Presbyterian Support retail manager Chrissy Anderson holds up some of the dirty items that have been unkindly ''donated'' to the organisation's Dunedin shops. Photo by Dan Hutchinson
Presbyterian Support retail manager Chrissy Anderson holds up some of the dirty items that have been unkindly ''donated'' to the organisation's Dunedin shops. Photo by Dan Hutchinson
One charity shop manager is so sick of people dumping rubbish outside her premises that she has decided to prosecute the latest alleged offender.

Dunedin charity shops are spending thousands of dollars to get rid of rubbish that has been left outside their shops and in donation bins, under the guise of donations.

Soiled clothes, bedding and mattresses, old televisions and even lawn clippings were some of the offending items dumped after dark for charities to clean up.

Dunedin Salvation Army Family Store manager Jane Orbell said she caught someone leaving a television set and a computer monitor outside the South Dunedin store over the Easter break.

''I told the chap he wasn't to leave it but he just carried on unloading it and I told him I was going to prosecute and that is going to happen.''

People were often waiting until it was dark and then dumping things they knew the shops would not take.

Dirty mattresses and clothes, old televisions and even lawn clippings were dumped at their doorstep. Anything of value that was left after hours was often taken by other people anyway.

''People go through it and then leave a mess behind.''

She said they were making two or three trips to the landfill every week in their truck to get rid of rubbish.

Presbyterian Support retail manager Chrissy Anderson said they spent thousands of dollars each year disposing of unwanted items that came into the store, including unwashed and heavily soiled clothes and bedding.

Staff had to wear gloves and masks when unpacking donated goods.

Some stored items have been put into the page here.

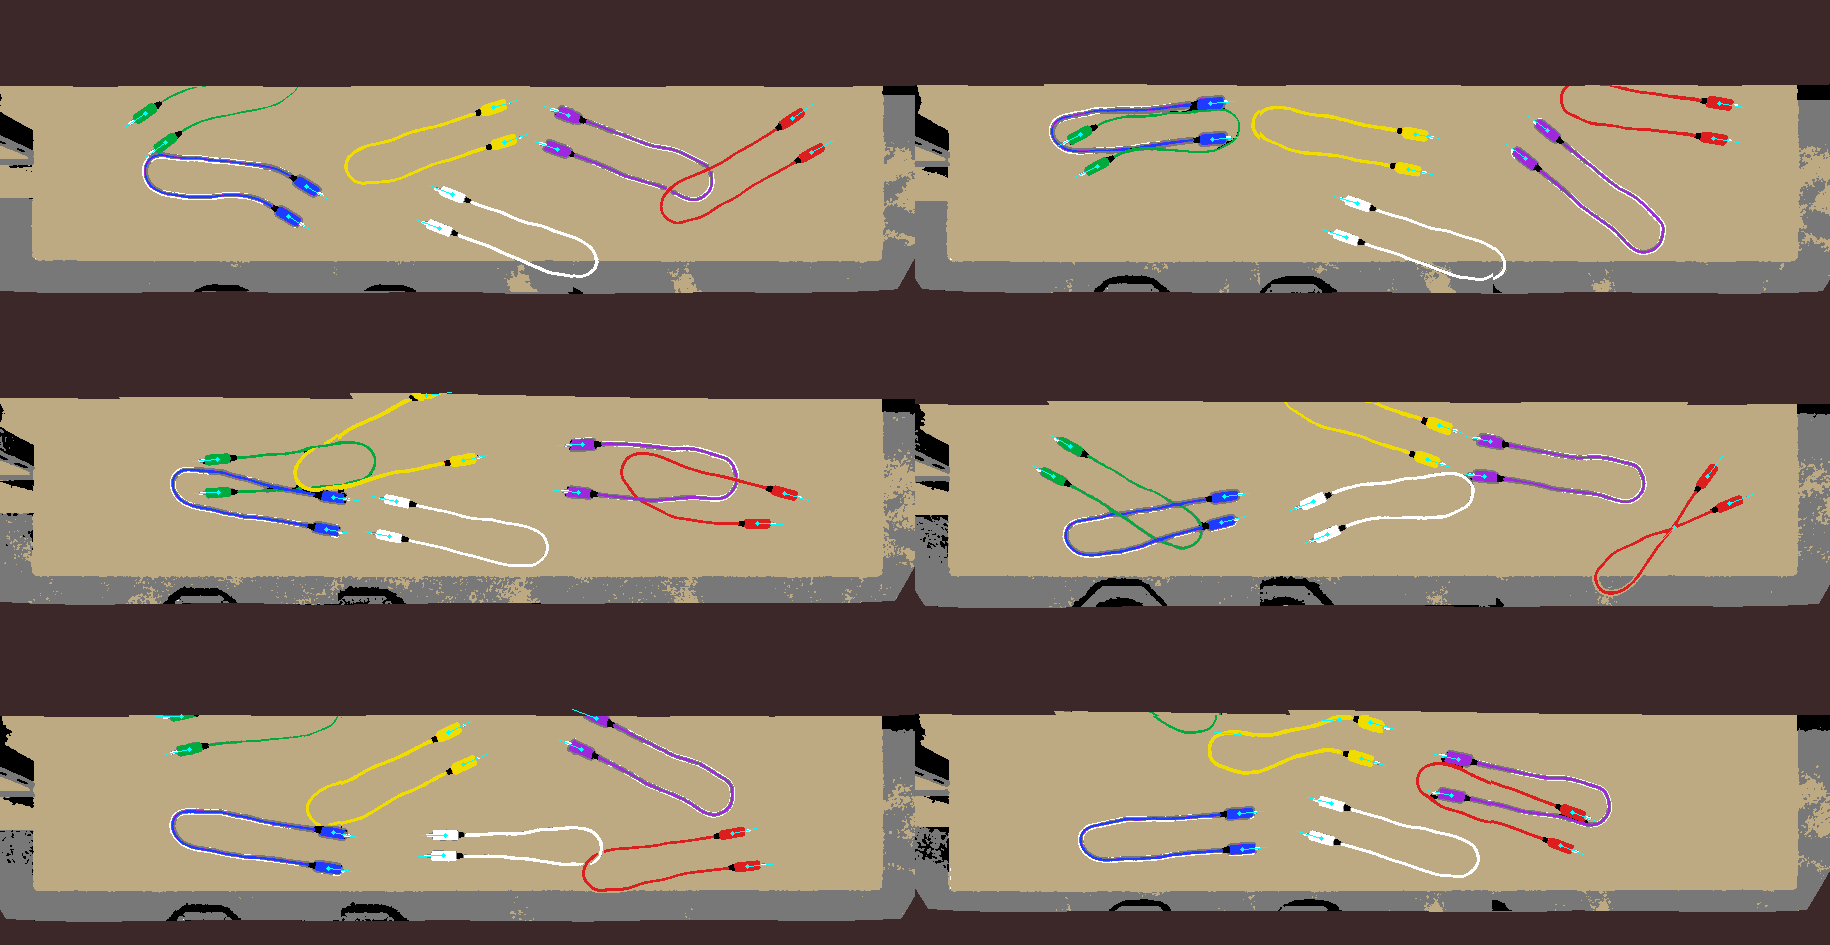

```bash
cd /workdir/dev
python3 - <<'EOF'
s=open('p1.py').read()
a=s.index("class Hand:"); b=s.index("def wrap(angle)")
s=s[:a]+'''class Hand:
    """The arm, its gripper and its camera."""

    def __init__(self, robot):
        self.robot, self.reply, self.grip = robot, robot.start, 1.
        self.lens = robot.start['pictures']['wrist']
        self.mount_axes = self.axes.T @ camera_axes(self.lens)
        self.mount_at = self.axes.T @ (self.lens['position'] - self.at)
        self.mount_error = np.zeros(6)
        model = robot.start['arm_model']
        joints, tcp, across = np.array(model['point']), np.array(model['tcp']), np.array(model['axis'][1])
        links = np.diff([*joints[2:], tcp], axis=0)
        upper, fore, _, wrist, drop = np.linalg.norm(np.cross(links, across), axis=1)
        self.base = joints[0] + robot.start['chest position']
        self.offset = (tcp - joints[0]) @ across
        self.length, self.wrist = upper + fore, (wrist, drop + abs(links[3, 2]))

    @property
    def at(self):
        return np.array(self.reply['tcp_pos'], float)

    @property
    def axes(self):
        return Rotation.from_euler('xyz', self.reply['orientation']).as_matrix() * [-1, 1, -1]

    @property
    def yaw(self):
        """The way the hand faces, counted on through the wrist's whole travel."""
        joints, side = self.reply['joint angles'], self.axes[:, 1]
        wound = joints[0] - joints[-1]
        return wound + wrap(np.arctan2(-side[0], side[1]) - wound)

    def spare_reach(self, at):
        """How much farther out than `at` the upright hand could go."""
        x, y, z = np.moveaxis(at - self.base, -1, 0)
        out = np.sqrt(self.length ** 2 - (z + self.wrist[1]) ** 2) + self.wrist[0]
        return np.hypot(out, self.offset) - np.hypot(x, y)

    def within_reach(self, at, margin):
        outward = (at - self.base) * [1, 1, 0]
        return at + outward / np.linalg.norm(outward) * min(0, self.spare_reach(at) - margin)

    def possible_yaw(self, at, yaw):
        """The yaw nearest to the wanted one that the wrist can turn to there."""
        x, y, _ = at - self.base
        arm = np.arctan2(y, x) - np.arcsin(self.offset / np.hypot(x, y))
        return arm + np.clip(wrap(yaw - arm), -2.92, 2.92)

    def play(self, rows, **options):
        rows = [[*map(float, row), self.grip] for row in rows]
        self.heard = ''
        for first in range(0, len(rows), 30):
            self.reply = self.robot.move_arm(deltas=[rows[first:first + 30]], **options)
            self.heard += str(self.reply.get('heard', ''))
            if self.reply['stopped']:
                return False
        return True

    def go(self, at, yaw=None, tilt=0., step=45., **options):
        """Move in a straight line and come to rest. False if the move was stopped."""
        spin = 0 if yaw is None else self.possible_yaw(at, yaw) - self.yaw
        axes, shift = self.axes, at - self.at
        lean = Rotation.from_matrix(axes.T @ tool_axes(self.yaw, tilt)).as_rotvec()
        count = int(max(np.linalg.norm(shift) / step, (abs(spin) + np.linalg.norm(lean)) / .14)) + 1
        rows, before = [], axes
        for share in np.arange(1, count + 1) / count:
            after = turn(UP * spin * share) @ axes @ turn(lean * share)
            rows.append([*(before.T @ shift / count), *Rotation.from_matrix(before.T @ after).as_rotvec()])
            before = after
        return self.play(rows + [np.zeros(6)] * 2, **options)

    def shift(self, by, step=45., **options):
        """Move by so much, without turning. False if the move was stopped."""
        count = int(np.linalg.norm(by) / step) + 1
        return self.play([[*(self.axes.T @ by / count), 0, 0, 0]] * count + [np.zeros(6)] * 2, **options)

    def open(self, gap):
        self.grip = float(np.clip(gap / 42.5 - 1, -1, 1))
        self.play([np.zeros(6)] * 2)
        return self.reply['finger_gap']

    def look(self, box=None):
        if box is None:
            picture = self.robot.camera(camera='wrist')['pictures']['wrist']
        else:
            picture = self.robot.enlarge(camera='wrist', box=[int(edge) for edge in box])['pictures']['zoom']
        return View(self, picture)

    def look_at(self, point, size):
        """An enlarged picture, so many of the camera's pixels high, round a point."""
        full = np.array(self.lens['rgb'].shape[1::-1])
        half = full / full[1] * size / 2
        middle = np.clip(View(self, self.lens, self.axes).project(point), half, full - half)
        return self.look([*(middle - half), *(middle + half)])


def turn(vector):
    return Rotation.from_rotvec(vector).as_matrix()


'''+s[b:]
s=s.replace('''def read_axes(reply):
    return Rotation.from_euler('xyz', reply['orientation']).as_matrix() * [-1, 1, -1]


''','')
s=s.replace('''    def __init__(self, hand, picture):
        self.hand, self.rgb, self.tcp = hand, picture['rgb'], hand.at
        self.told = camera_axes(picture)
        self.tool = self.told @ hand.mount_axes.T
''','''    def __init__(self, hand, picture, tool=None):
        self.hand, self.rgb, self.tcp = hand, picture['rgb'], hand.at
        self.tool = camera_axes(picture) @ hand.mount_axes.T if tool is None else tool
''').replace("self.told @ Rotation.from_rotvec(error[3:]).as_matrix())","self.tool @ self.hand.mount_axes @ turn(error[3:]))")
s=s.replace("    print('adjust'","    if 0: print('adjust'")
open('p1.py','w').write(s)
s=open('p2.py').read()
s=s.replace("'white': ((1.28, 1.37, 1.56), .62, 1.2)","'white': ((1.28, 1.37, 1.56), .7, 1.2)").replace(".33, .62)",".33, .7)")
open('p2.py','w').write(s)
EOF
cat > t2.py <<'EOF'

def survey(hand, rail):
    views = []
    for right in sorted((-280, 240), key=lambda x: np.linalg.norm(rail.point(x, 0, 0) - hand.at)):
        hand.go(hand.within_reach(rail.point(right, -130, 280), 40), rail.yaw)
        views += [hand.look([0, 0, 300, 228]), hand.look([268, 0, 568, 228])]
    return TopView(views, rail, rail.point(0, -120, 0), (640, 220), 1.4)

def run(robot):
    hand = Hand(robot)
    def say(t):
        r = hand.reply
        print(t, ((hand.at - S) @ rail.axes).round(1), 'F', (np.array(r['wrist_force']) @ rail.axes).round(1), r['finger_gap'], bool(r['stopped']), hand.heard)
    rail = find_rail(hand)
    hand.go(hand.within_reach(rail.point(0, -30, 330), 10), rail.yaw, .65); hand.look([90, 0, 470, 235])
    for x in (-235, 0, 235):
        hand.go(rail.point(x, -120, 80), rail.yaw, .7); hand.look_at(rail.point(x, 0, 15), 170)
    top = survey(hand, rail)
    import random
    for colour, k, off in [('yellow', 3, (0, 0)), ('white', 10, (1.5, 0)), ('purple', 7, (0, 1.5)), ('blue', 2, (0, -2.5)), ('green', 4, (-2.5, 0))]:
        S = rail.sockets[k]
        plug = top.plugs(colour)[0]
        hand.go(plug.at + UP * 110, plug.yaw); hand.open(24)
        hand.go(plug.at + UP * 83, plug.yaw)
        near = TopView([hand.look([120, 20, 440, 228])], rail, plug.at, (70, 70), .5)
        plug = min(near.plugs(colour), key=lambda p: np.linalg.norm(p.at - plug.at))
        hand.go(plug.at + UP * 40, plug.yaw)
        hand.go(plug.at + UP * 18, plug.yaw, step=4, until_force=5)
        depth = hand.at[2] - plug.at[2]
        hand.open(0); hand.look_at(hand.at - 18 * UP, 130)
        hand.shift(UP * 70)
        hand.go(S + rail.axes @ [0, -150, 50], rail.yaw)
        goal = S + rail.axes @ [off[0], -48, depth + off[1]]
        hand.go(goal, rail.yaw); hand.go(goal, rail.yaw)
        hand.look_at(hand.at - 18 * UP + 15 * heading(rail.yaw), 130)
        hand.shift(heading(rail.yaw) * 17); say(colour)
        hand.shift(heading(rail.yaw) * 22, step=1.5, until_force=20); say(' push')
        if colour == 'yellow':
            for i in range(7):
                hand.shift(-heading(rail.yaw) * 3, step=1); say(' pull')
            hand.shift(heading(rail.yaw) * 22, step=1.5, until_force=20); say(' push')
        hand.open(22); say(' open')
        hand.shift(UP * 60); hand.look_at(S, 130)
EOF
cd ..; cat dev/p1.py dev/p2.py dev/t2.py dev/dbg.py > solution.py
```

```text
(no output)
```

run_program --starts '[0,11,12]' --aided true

Some types of old clothes and sheets were popular with mechanics for use as rags but they had to be clean.

She estimated about 15% of donations were totally unusable.

''In the most part we get really good donations but our rubbish costs are extraordinary and they are going up constantly.''

Mrs Orbell said a meeting was being arranged soon with charity shop administrators and Dunedin City Council staff to work out what could be done about the problem.

- by Dan Hutchinson 

Dumping

Travelling along Big Stone Road yesterday through the forest and see another huge pile of domestic waste dumped at the side of the road by some lazy drop kick. 100% pure, yeah right.

Source

Why are people doing this? The cost of disposal is unreasonable to some individuals, we need a fairer system so anybody can use public free of charge landfills and recycling funded by council. The country side will be dumping zones next if we don't act...

Dumping

Being a volunteer at the Mosgiel Salvation Army shop I know the amount of rubbish that is dumped over the weekend. I also know that there are good and generous people out there that bring in good items and as such charity shops have to take the good with the bad. The City Council is partly to blame for the dumping by the raised tip charges.